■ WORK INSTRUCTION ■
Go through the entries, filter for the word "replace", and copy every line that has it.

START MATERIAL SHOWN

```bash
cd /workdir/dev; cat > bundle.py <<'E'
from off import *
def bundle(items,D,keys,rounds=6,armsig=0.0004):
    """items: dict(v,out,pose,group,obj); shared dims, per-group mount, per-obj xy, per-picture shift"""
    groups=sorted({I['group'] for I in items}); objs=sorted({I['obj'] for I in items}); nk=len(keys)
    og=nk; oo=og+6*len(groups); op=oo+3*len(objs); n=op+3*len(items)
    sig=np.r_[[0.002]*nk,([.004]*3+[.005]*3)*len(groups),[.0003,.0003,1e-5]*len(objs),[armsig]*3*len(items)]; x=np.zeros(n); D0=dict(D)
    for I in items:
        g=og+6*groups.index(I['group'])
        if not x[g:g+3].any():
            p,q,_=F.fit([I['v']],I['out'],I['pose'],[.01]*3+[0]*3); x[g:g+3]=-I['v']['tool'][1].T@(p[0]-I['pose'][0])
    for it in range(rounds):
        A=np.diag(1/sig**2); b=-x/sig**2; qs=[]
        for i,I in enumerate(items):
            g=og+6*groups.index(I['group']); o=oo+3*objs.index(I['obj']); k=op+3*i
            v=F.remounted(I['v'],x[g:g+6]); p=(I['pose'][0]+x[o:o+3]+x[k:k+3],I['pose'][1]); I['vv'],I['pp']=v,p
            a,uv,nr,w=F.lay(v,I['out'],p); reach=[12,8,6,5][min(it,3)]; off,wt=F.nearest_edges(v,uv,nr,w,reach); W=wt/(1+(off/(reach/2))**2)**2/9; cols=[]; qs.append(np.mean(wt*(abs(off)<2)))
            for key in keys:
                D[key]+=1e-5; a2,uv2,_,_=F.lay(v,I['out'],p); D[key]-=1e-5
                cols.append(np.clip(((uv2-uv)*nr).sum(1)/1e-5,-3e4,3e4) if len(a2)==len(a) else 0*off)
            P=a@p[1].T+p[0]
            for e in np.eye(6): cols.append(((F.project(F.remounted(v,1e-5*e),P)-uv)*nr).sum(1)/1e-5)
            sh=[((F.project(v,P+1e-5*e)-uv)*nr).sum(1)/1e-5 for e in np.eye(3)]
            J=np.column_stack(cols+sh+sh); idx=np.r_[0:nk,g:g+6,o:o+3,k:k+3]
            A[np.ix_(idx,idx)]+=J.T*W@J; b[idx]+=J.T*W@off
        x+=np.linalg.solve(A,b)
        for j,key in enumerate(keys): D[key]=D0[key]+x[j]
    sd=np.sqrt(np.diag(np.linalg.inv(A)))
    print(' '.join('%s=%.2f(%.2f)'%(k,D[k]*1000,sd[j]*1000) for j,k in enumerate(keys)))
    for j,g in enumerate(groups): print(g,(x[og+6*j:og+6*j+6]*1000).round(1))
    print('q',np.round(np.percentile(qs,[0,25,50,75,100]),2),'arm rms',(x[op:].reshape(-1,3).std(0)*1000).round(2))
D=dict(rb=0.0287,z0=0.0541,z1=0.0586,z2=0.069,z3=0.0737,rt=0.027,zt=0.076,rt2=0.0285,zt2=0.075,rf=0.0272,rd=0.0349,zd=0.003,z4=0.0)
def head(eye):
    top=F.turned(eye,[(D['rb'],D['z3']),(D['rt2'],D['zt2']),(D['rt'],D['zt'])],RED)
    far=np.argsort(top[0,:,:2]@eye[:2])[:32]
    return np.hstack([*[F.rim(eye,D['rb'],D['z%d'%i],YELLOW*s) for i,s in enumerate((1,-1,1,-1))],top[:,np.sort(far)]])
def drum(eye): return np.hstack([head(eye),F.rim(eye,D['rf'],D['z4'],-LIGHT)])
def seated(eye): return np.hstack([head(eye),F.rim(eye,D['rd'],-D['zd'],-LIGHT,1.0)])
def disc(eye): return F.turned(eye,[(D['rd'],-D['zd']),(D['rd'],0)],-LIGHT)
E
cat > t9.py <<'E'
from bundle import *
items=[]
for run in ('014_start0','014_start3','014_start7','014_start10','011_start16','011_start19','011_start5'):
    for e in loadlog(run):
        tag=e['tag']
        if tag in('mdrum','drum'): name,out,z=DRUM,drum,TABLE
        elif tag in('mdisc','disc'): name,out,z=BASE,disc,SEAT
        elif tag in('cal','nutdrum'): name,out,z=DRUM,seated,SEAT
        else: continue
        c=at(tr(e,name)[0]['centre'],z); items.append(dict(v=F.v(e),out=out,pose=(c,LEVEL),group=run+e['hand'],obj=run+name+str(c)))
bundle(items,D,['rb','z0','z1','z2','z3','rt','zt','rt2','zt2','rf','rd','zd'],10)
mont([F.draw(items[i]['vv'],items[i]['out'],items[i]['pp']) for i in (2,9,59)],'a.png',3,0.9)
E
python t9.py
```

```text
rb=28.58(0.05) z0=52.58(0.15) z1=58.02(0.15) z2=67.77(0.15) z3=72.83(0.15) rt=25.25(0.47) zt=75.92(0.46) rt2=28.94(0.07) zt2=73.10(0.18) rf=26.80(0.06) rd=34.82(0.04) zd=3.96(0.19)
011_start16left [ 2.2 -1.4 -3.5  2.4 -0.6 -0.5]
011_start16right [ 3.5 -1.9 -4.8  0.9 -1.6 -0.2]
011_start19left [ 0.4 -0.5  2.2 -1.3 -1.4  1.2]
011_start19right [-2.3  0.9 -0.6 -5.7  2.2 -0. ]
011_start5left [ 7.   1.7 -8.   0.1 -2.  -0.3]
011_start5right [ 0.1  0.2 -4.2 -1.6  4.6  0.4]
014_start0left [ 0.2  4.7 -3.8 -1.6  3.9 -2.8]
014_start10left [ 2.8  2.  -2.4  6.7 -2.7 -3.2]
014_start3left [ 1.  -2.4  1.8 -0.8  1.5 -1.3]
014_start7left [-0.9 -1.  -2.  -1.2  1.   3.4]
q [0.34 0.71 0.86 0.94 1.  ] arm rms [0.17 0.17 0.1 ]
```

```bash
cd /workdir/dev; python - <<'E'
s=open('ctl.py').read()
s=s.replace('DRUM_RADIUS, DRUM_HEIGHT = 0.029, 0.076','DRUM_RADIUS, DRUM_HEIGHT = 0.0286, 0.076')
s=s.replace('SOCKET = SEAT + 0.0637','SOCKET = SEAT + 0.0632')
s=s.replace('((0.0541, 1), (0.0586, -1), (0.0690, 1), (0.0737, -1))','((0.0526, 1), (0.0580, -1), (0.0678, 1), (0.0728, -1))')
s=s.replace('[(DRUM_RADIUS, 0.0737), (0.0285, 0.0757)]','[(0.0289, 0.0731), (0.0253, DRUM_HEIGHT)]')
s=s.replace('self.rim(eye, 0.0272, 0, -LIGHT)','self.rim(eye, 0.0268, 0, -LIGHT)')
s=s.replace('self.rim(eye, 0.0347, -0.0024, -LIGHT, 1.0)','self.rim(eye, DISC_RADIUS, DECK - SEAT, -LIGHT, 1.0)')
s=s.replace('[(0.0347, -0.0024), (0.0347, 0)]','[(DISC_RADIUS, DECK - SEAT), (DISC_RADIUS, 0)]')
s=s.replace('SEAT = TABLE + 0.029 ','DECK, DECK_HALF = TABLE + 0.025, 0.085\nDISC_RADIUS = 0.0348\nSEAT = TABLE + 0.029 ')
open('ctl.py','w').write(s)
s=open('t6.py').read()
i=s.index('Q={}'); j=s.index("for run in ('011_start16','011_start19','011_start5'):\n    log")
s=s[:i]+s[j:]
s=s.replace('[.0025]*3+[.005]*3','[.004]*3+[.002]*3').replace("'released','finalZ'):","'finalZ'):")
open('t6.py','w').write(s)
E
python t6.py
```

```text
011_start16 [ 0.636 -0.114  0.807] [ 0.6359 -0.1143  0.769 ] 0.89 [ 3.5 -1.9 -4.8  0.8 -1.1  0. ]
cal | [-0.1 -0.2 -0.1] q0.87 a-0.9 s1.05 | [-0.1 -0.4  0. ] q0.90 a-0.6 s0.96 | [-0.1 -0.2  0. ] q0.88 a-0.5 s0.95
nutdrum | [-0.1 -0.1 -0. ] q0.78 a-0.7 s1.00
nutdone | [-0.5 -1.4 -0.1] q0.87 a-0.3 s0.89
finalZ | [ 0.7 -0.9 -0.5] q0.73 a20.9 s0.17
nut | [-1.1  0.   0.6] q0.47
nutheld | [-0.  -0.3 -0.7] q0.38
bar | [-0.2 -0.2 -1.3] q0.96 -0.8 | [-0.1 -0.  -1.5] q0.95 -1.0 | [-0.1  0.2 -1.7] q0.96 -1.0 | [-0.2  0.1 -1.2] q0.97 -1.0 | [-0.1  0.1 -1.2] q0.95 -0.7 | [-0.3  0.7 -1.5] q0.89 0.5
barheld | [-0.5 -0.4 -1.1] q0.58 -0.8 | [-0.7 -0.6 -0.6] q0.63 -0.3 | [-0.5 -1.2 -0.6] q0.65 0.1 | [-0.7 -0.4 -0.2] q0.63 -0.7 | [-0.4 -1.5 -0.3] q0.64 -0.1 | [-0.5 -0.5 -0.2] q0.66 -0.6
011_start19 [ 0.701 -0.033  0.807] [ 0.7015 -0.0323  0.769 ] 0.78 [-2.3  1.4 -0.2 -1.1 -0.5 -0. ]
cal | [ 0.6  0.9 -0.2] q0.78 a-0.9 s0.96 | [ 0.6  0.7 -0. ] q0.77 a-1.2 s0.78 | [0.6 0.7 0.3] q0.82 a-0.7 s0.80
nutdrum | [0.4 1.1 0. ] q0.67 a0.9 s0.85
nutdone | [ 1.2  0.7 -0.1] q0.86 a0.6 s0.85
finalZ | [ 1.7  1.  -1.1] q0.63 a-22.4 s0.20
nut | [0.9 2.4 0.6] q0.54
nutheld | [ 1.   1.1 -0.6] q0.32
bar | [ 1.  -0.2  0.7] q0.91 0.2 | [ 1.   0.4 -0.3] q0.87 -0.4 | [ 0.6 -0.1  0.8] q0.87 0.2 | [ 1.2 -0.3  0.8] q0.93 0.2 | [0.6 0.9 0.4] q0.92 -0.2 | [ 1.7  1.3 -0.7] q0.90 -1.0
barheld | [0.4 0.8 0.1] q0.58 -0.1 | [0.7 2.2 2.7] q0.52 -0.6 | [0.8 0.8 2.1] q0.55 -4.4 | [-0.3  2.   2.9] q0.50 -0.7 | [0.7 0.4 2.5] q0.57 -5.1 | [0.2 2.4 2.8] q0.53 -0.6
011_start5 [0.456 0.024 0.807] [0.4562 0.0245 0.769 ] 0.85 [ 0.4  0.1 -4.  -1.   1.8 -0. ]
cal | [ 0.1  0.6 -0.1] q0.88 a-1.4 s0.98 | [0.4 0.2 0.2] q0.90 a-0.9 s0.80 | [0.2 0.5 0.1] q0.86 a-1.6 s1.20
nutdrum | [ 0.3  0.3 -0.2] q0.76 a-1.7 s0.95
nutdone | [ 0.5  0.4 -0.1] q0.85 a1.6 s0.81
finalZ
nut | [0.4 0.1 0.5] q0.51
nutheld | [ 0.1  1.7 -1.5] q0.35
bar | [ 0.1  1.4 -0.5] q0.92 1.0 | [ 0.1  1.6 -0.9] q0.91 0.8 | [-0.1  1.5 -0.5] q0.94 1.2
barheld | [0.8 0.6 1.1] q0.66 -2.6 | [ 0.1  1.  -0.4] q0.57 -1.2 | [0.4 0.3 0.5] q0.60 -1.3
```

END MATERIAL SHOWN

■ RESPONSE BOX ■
s=s.replace('DRUM_RADIUS, DRUM_HEIGHT = 0.029, 0.076','DRUM_RADIUS, DRUM_HEIGHT = 0.0286, 0.076')
s=s.replace('SOCKET = SEAT + 0.0637','SOCKET = SEAT + 0.0632')
s=s.replace('((0.0541, 1), (0.0586, -1), (0.0690, 1), (0.0737, -1))','((0.0526, 1), (0.0580, -1), (0.0678, 1), (0.0728, -1))')
s=s.replace('[(DRUM_RADIUS, 0.0737), (0.0285, 0.0757)]','[(0.0289, 0.0731), (0.0253, DRUM_HEIGHT)]')
s=s.replace('self.rim(eye, 0.0272, 0, -LIGHT)','self.rim(eye, 0.0268, 0, -LIGHT)')
s=s.replace('self.rim(eye, 0.0347, -0.0024, -LIGHT, 1.0)','self.rim(eye, DISC_RADIUS, DECK - SEAT, -LIGHT, 1.0)')
s=s.replace('[(0.0347, -0.0024), (0.0347, 0)]','[(DISC_RADIUS, DECK - SEAT), (DISC_RADIUS, 0)]')
s=s.replace('SEAT = TABLE + 0.029 ','DECK, DECK_HALF = TABLE + 0.025, 0.085\nDISC_RADIUS = 0.0348\nSEAT = TABLE + 0.029 ')
s=s.replace('[.0025]*3+[.005]*3','[.004]*3+[.002]*3').replace("'released','finalZ'):","'finalZ'):")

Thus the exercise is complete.